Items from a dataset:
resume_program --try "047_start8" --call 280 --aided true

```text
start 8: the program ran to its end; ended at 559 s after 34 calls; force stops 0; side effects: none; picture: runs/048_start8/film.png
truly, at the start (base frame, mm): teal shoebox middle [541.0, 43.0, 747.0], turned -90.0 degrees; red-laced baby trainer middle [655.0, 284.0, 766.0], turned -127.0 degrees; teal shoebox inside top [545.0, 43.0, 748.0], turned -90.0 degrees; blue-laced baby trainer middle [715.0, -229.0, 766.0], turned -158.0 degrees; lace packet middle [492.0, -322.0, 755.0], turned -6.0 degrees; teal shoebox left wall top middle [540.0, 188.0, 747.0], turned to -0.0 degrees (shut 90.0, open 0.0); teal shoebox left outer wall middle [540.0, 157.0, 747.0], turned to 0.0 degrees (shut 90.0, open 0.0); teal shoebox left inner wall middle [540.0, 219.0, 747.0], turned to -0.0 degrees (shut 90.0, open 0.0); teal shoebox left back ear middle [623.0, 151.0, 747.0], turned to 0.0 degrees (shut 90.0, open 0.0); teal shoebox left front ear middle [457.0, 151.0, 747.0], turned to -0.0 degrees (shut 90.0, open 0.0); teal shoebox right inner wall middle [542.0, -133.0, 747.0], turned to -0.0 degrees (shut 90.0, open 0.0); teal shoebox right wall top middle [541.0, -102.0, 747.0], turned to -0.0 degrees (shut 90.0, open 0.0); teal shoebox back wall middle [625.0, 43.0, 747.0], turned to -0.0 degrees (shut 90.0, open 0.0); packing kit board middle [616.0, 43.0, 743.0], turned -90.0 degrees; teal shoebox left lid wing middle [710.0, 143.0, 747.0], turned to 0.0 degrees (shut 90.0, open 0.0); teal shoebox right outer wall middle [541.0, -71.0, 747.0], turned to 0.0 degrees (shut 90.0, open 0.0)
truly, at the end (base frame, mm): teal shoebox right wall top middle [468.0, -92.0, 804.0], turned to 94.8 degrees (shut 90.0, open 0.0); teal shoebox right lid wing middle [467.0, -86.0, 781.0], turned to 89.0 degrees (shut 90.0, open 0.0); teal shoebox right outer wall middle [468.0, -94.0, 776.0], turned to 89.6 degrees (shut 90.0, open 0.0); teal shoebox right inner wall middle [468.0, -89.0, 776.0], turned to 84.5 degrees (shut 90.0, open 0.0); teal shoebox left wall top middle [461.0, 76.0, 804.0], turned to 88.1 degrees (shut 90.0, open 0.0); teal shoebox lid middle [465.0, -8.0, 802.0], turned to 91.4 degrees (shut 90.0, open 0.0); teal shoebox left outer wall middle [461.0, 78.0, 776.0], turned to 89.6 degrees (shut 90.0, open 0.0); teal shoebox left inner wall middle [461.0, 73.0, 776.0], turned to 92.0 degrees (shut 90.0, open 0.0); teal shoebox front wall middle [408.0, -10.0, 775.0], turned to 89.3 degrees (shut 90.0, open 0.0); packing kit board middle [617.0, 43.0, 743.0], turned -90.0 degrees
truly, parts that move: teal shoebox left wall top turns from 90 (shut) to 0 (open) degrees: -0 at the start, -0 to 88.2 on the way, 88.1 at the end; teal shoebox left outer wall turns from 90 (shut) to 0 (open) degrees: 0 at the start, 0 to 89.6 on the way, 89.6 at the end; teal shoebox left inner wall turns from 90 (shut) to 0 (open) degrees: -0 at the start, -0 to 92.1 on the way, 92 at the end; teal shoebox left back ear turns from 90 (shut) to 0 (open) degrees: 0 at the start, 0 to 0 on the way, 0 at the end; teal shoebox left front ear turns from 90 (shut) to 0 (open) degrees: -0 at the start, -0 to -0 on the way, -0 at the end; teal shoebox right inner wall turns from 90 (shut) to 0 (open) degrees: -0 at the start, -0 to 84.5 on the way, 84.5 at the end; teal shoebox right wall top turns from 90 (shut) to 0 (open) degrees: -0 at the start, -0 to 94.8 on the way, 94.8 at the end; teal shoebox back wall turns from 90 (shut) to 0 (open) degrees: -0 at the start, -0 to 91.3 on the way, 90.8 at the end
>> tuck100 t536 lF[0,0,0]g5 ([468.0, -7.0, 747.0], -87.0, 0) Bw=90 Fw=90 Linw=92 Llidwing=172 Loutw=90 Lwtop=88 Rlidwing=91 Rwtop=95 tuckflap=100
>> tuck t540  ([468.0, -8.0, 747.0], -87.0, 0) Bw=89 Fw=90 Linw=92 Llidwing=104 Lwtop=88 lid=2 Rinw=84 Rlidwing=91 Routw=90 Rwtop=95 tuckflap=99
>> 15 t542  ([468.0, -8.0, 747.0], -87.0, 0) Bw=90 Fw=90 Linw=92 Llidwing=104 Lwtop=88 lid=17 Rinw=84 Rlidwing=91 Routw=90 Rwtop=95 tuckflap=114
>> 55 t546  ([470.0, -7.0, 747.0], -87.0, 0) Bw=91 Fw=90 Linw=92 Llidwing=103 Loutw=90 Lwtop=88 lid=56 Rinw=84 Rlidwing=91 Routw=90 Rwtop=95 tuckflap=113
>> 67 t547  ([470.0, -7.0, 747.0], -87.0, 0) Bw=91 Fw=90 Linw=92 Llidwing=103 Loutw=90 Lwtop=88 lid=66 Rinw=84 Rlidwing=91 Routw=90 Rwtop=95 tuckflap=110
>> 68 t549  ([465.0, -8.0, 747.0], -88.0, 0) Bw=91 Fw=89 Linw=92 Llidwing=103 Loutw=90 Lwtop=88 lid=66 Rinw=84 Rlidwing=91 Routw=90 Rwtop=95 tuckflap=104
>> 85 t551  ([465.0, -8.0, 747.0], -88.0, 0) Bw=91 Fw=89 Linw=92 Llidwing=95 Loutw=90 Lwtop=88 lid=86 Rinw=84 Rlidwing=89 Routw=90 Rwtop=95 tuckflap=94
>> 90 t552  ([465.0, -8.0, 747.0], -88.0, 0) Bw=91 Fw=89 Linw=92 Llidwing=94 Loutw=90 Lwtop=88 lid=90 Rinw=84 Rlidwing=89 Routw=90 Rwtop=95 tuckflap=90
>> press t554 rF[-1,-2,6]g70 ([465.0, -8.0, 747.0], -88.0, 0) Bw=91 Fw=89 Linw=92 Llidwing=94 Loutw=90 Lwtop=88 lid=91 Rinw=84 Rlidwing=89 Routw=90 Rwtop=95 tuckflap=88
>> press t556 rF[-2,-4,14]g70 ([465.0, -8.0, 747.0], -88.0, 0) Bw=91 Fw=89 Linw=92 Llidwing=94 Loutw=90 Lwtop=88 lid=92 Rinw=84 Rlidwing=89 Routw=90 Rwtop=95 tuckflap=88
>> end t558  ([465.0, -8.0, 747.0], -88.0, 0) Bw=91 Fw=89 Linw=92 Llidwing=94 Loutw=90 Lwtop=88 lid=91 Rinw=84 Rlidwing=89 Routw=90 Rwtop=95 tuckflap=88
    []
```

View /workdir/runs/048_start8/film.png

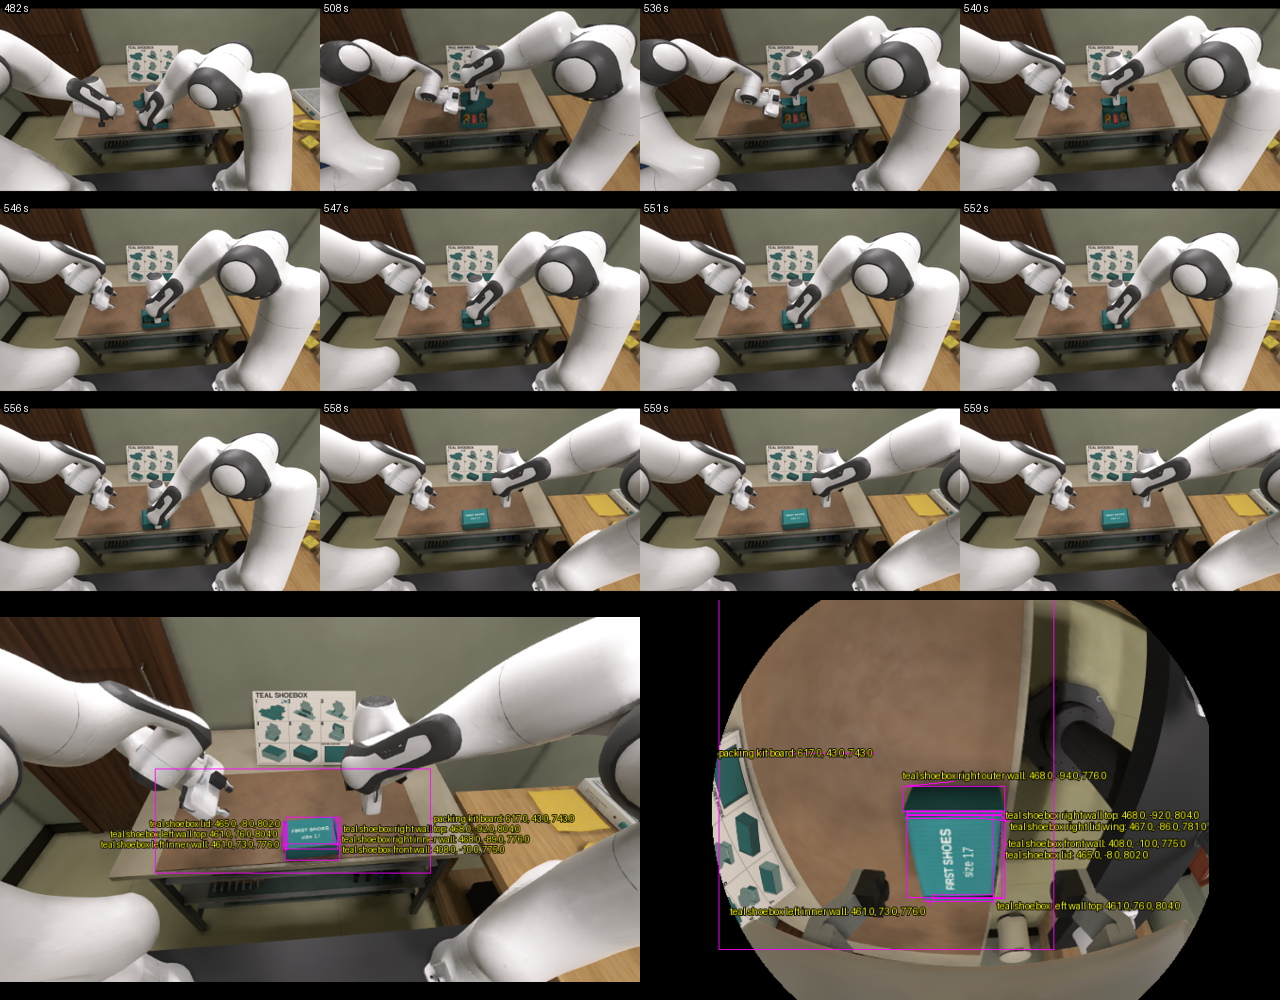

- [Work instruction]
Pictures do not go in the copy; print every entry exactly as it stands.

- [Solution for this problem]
resume_program --try "047_start8" --call 280 --aided true

```text
start 8: the program ran to its end; ended at 559 s after 34 calls; force stops 0; side effects: none; picture: runs/048_start8/film.png
truly, at the start (base frame, mm): teal shoebox middle [541.0, 43.0, 747.0], turned -90.0 degrees; red-laced baby trainer middle [655.0, 284.0, 766.0], turned -127.0 degrees; teal shoebox inside top [545.0, 43.0, 748.0], turned -90.0 degrees; blue-laced baby trainer middle [715.0, -229.0, 766.0], turned -158.0 degrees; lace packet middle [492.0, -322.0, 755.0], turned -6.0 degrees; teal shoebox left wall top middle [540.0, 188.0, 747.0], turned to -0.0 degrees (shut 90.0, open 0.0); teal shoebox left outer wall middle [540.0, 157.0, 747.0], turned to 0.0 degrees (shut 90.0, open 0.0); teal shoebox left inner wall middle [540.0, 219.0, 747.0], turned to -0.0 degrees (shut 90.0, open 0.0); teal shoebox left back ear middle [623.0, 151.0, 747.0], turned to 0.0 degrees (shut 90.0, open 0.0); teal shoebox left front ear middle [457.0, 151.0, 747.0], turned to -0.0 degrees (shut 90.0, open 0.0); teal shoebox right inner wall middle [542.0, -133.0, 747.0], turned to -0.0 degrees (shut 90.0, open 0.0); teal shoebox right wall top middle [541.0, -102.0, 747.0], turned to -0.0 degrees (shut 90.0, open 0.0); teal shoebox back wall middle [625.0, 43.0, 747.0], turned to -0.0 degrees (shut 90.0, open 0.0); packing kit board middle [616.0, 43.0, 743.0], turned -90.0 degrees; teal shoebox left lid wing middle [710.0, 143.0, 747.0], turned to 0.0 degrees (shut 90.0, open 0.0); teal shoebox right outer wall middle [541.0, -71.0, 747.0], turned to 0.0 degrees (shut 90.0, open 0.0)
truly, at the end (base frame, mm): teal shoebox right wall top middle [468.0, -92.0, 804.0], turned to 94.8 degrees (shut 90.0, open 0.0); teal shoebox right lid wing middle [467.0, -86.0, 781.0], turned to 89.0 degrees (shut 90.0, open 0.0); teal shoebox right outer wall middle [468.0, -94.0, 776.0], turned to 89.6 degrees (shut 90.0, open 0.0); teal shoebox right inner wall middle [468.0, -89.0, 776.0], turned to 84.5 degrees (shut 90.0, open 0.0); teal shoebox left wall top middle [461.0, 76.0, 804.0], turned to 88.1 degrees (shut 90.0, open 0.0); teal shoebox lid middle [465.0, -8.0, 802.0], turned to 91.4 degrees (shut 90.0, open 0.0); teal shoebox left outer wall middle [461.0, 78.0, 776.0], turned to 89.6 degrees (shut 90.0, open 0.0); teal shoebox left inner wall middle [461.0, 73.0, 776.0], turned to 92.0 degrees (shut 90.0, open 0.0); teal shoebox front wall middle [408.0, -10.0, 775.0], turned to 89.3 degrees (shut 90.0, open 0.0); packing kit board middle [617.0, 43.0, 743.0], turned -90.0 degrees
truly, parts that move: teal shoebox left wall top turns from 90 (shut) to 0 (open) degrees: -0 at the start, -0 to 88.2 on the way, 88.1 at the end; teal shoebox left outer wall turns from 90 (shut) to 0 (open) degrees: 0 at the start, 0 to 89.6 on the way, 89.6 at the end; teal shoebox left inner wall turns from 90 (shut) to 0 (open) degrees: -0 at the start, -0 to 92.1 on the way, 92 at the end; teal shoebox left back ear turns from 90 (shut) to 0 (open) degrees: 0 at the start, 0 to 0 on the way, 0 at the end; teal shoebox left front ear turns from 90 (shut) to 0 (open) degrees: -0 at the start, -0 to -0 on the way, -0 at the end; teal shoebox right inner wall turns from 90 (shut) to 0 (open) degrees: -0 at the start, -0 to 84.5 on the way, 84.5 at the end; teal shoebox right wall top turns from 90 (shut) to 0 (open) degrees: -0 at the start, -0 to 94.8 on the way, 94.8 at the end; teal shoebox back wall turns from 90 (shut) to 0 (open) degrees: -0 at the start, -0 to 91.3 on the way, 90.8 at the end
>> tuck100 t536 lF[0,0,0]g5 ([468.0, -7.0, 747.0], -87.0, 0) Bw=90 Fw=90 Linw=92 Llidwing=172 Loutw=90 Lwtop=88 Rlidwing=91 Rwtop=95 tuckflap=100
>> tuck t540  ([468.0, -8.0, 747.0], -87.0, 0) Bw=89 Fw=90 Linw=92 Llidwing=104 Lwtop=88 lid=2 Rinw=84 Rlidwing=91 Routw=90 Rwtop=95 tuckflap=99
>> 15 t542  ([468.0, -8.0, 747.0], -87.0, 0) Bw=90 Fw=90 Linw=92 Llidwing=104 Lwtop=88 lid=17 Rinw=84 Rlidwing=91 Routw=90 Rwtop=95 tuckflap=114
>> 55 t546  ([470.0, -7.0, 747.0], -87.0, 0) Bw=91 Fw=90 Linw=92 Llidwing=103 Loutw=90 Lwtop=88 lid=56 Rinw=84 Rlidwing=91 Routw=90 Rwtop=95 tuckflap=113
>> 67 t547  ([470.0, -7.0, 747.0], -87.0, 0) Bw=91 Fw=90 Linw=92 Llidwing=103 Loutw=90 Lwtop=88 lid=66 Rinw=84 Rlidwing=91 Routw=90 Rwtop=95 tuckflap=110
>> 68 t549  ([465.0, -8.0, 747.0], -88.0, 0) Bw=91 Fw=89 Linw=92 Llidwing=103 Loutw=90 Lwtop=88 lid=66 Rinw=84 Rlidwing=91 Routw=90 Rwtop=95 tuckflap=104
>> 85 t551  ([465.0, -8.0, 747.0], -88.0, 0) Bw=91 Fw=89 Linw=92 Llidwing=95 Loutw=90 Lwtop=88 lid=86 Rinw=84 Rlidwing=89 Routw=90 Rwtop=95 tuckflap=94
>> 90 t552  ([465.0, -8.0, 747.0], -88.0, 0) Bw=91 Fw=89 Linw=92 Llidwing=94 Loutw=90 Lwtop=88 lid=90 Rinw=84 Rlidwing=89 Routw=90 Rwtop=95 tuckflap=90
>> press t554 rF[-1,-2,6]g70 ([465.0, -8.0, 747.0], -88.0, 0) Bw=91 Fw=89 Linw=92 Llidwing=94 Loutw=90 Lwtop=88 lid=91 Rinw=84 Rlidwing=89 Routw=90 Rwtop=95 tuckflap=88
>> press t556 rF[-2,-4,14]g70 ([465.0, -8.0, 747.0], -88.0, 0) Bw=91 Fw=89 Linw=92 Llidwing=94 Loutw=90 Lwtop=88 lid=92 Rinw=84 Rlidwing=89 Routw=90 Rwtop=95 tuckflap=88
>> end t558  ([465.0, -8.0, 747.0], -88.0, 0) Bw=91 Fw=89 Linw=92 Llidwing=94 Loutw=90 Lwtop=88 lid=91 Rinw=84 Rlidwing=89 Routw=90 Rwtop=95 tuckflap=88
    []
```

View /workdir/runs/048_start8/film.png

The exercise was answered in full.